NFL, Union, Owners Meet in Washington as Player Contract Nears Expiration
The National Football League and its players’ union are continuing negotiations to avoid a shutdown of the U.S.’s most-watched television sport a month after the Super Bowl drew the biggest audience in U.S. television history.
With little more than a day remaining until the existing collective bargaining agreement expires, league executives, team owners and players’ representatives gathered in Washington with a federal mediator for talks on a new labor accord.
Owners met in Chantilly, Virginia, for about three hours to discuss the status of talks in advance of the deal’s expiration at midnight tomorrow. Negotiations with the union over how to divide about $9 billion in revenue, the most of any sports league, continued into the afternoon.
“No decisions were made, no actions were taken,” Greg Aiello, a spokesman for the NFL, told reporters after team owners met. “We will continue to go through the mediation process.”

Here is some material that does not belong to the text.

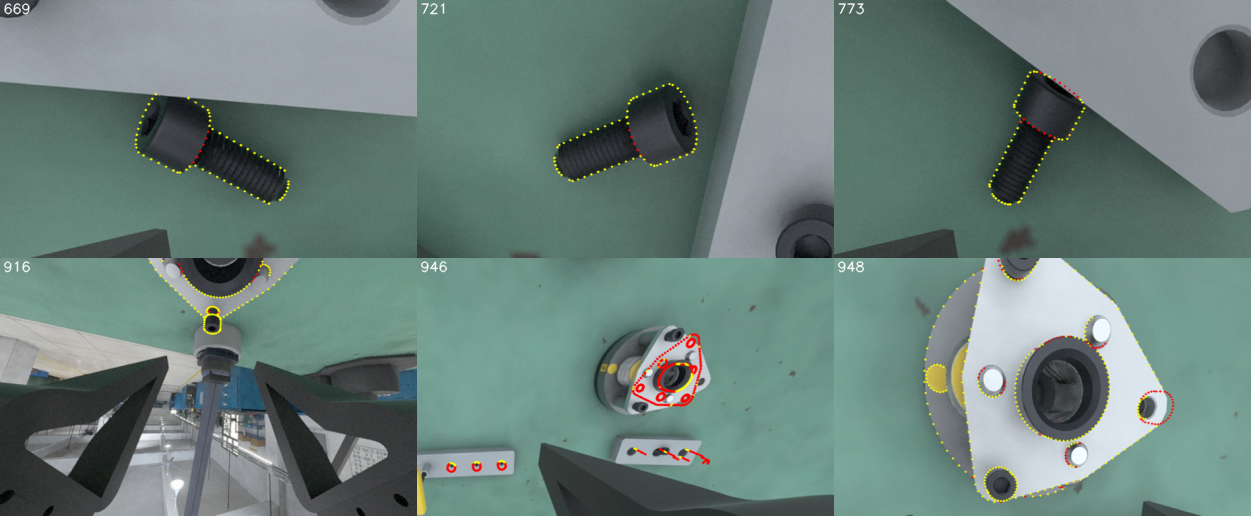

NFL Commissioner Roger Goodell, the league’s chief negotiator Jeff Pash, New York Giants owner John Mara and Green Bay Packers President and Chief Executive Officer Mark Murphy returned to the mediator’s building at about 8 p.m. after talks with the players’ representatives ended.
Negotiators for both sides met yesterday for an ninth set of talks under the supervision of George H. Cohen, head of the Federal Mediation and Conciliation Service, who last year helped broker a deal between Major League Soccer and its players.
Cohen asked that the league not comment on the discussions, Aiello said. Most owners left the area after their meeting, although the labor committee remained for about an hour after the general assembly.
The meeting updated owners on the talks, Indianapolis Colts owners Jim Irsay said.
“I never have expectations,” Irsay told reporters. “It’s a chessboard that moves around and things change.”
The union has said owners intend to lock out players when the deal expires. A work stoppage, which would end 24 years of labor peace, may empty stadiums financed with a combined $7 billion in taxpayer money, interrupt the schedules of the largest U.S. broadcasters and leave fans without a sport that last season was watched by a record 207.7 million people.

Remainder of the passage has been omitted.